As the potential for merchants’ failure to settle individual reversed charges from consumers in our merchant card processing offering and the timing of individual checks clearing the payors’ banks in our check guarantee offering are not predictable, it is not practicable to calculate the maximum amounts for which we could be liable under the guarantees issued under the merchant card processing and check guarantee service offerings. It is also not practicable to estimate the extent to which merchant collateral or subsequent collections of dishonored checks, respectively, would offset these exposures due to these same uncertainties.

42



Property and equipment— Property and equipment are stated at cost less accumulated depreciation and amortization. Depreciation and amortization are calculated using the straight-line method, except for certain technology assets discussed below. Leasehold improvements are amortized over the lesser of the remaining term of the lease and the useful life of the asset.

We develop software that is used in providing processing services to customers. Capitalization of internally developed software, primarily associated with operating platforms, occurs when we have completed the preliminary project stage, management authorizes the project, management commits to funding the project, and it is probable the project will be completed and used to perform the function intended. The preliminary project stage consists of the conceptual formulation of alternatives, the evaluation of alternatives, the determination of existence of needed technology and the final selection of alternatives. Costs incurred during the preliminary project stage are expensed as incurred.

As of May 31, 2015, we had placed into service $101.0 million of hardware and software associated with our most recently developed authorization platform. This platform serves as a front-end operating environment for merchant processing and is intended to replace a number of legacy platforms. Depreciation and amortization associated with these costs is calculated based on transactions processed during the period as a percentage of the transactions expected to be processed over the life of the platform. We believe that this method is more representative of the pattern of the benefit to be derived from the platform's use than the straight-line method. We are currently processing transactions on this authorization platform in nine markets in our Asia-Pacific region and for a limited number of U.S. merchants. As these markets represent a small percentage of our overall transactions, depreciation and amortization related to this platform for fiscal 2015, 2014 and 2013 was not significant. Depreciation and amortization expense will increase as we complete migrations of additional merchants to this authorization platform.
 
Goodwill We test goodwill for impairment at the reporting unit level annually as of January 1 and more often if an event occurs or circumstances change that would more likely than not reduce the fair value of a reporting unit below its carrying amount. Macroeconomic factors such as general economic conditions, fluctuations in foreign currency exchange rates and other developments in equity and credit markets are monitored for indications that goodwill assigned to one of our reporting units may be impaired. We have the option of performing a qualitative assessment of impairment to determine whether any further quantitative testing for impairment is necessary. The decision of whether to perform a qualitative assessment is made annually by reporting unit.

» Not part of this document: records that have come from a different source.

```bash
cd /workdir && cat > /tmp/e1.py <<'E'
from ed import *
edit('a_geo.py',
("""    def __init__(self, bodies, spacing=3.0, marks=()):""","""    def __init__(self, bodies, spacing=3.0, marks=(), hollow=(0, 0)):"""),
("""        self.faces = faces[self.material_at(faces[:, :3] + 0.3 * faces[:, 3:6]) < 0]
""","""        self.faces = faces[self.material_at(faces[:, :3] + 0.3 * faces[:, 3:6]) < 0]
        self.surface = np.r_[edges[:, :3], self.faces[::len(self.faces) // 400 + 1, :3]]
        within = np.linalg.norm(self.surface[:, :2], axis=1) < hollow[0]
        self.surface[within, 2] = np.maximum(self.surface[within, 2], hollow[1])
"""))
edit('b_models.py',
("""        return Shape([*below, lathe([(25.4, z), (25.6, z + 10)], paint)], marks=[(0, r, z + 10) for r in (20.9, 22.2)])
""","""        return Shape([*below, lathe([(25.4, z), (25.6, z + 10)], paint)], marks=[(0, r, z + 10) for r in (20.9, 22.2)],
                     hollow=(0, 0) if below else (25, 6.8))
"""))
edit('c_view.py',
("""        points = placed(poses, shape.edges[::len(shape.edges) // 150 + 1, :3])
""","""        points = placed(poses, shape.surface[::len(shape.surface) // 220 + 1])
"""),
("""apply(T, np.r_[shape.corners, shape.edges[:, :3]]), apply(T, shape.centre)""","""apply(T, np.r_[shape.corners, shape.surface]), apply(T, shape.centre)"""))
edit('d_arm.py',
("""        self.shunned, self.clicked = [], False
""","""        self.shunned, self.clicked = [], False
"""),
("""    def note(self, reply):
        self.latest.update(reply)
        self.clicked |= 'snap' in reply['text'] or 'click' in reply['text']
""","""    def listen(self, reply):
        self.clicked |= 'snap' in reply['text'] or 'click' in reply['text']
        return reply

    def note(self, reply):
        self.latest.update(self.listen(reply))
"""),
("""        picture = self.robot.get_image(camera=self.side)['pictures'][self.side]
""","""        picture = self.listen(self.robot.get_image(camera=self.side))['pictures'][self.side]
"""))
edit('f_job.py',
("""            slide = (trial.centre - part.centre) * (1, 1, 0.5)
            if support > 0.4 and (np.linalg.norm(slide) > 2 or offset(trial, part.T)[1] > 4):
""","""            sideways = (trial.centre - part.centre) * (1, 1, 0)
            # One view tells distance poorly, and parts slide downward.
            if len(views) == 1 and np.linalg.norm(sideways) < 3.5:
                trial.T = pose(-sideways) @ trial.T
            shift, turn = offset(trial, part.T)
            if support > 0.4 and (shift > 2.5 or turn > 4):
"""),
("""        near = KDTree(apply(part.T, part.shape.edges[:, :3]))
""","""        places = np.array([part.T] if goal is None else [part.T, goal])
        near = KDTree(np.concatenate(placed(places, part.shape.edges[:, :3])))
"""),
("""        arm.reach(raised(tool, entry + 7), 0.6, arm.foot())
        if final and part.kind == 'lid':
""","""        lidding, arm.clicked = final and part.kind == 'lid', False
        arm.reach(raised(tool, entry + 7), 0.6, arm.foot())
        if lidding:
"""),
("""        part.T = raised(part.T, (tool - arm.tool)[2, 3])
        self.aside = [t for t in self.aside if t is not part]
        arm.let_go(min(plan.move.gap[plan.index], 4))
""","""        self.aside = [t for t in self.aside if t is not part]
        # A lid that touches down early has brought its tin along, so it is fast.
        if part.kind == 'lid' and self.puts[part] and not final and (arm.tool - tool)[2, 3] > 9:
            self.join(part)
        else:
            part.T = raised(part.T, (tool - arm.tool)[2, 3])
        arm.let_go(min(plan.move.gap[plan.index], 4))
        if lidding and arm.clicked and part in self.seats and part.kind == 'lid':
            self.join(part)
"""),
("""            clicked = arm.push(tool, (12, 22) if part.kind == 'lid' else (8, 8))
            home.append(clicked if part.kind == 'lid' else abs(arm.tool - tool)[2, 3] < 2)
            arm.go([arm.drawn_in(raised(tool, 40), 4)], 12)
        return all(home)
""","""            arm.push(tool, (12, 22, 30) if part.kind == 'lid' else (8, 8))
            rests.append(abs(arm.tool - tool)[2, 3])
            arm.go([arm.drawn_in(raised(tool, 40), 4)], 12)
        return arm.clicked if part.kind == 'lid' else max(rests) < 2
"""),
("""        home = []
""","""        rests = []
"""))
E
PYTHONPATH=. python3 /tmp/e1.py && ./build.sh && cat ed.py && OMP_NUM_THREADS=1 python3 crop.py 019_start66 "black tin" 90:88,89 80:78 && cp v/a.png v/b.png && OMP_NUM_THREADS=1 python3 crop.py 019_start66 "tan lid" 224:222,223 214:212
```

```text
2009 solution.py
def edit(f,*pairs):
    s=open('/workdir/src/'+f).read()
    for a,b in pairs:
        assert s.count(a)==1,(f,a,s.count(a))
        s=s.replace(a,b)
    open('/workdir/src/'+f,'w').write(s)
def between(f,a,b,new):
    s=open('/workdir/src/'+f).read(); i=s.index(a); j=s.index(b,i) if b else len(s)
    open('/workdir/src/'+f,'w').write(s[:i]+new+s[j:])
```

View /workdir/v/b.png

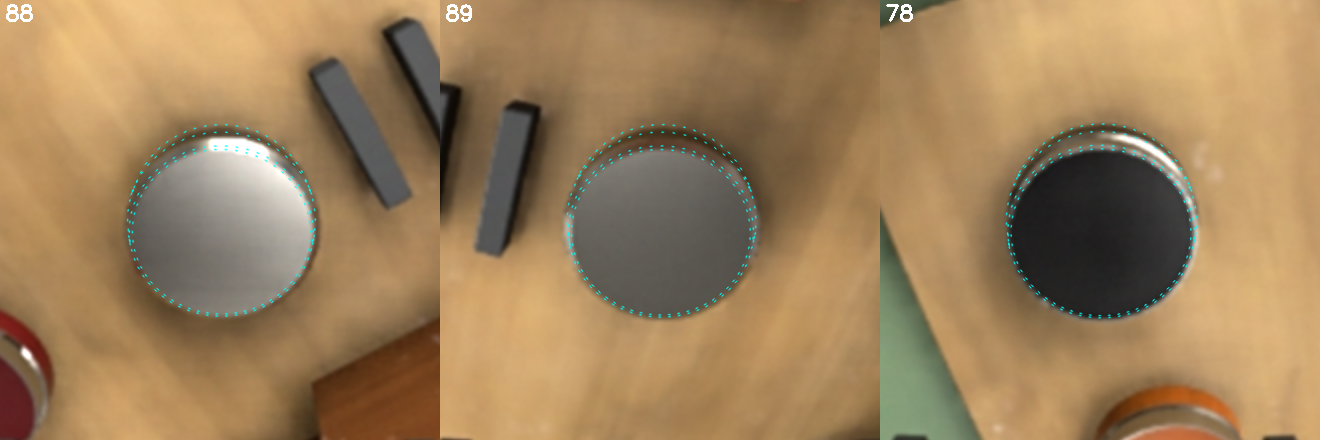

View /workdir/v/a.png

When conducting a qualitative assessment, we consider factors including general macroeconomic conditions, industry and market conditions, cost factors, overall financial performance of our reporting units, events or changes affecting the composition or carrying amount of the net assets of our reporting units, sustained decrease in our share price, and other relevant entity-specific events. If we elect to bypass the qualitative assessment or if we determine, on the basis of qualitative factors, that the fair value of the reporting unit is more likely than not less than the carrying amount, a two-step quantitative test is required. In the first step, the reporting unit's carrying amount, including goodwill, is compared to its estimated fair value. If the carrying amount of the reporting unit is greater than its fair value, step two must be performed to measure the amount of the impairment loss, if any. Step two measures the amount of the impairment loss by comparing the implied fair value of reporting unit goodwill with the carrying amount of that goodwill. The implied fair value of goodwill is determined by assigning the fair value of the reporting unit to all the assets and liabilities of that unit (including unrecognized intangibles) as if the reporting unit had been acquired in a business combination. The excess of the fair value over the amounts assigned to the assets and liabilities of the reporting unit is the implied fair value of the goodwill. The excess, if any, of the carrying amount over the implied fair value of the goodwill would be the amount of the impairment loss.
 
We have six reporting units: North America merchant services, U.K. merchant services, Asia-Pacific merchant services, Central and Eastern Europe merchant services, Russia merchant services and Spain merchant services. As of January 1, 2015, we elected to perform a qualitative assessment of impairment for each of our reporting units, except Russia merchant services. We determined on the basis of qualitative factors, as described above, that the fair values of the reporting units for which we performed a qualitative assessment were not more likely than not less than their respective carrying amounts. Due to the deterioration of economic conditions in the Russian Federation, we elected to perform a quantitative assessment of impairment for the Russia merchant services reporting unit as of January 1, 2015. Based on this quantitative assessment, we determined that goodwill of our Russia merchant services reporting unit was not impaired.


43


Our assessment of qualitative factors involves significant judgments about expected future business performance and general market conditions. Significant changes in our assessment of such qualitative factors could affect our assessment of the fair value of one or more of our reporting units and could result in goodwill impairment charges in future periods.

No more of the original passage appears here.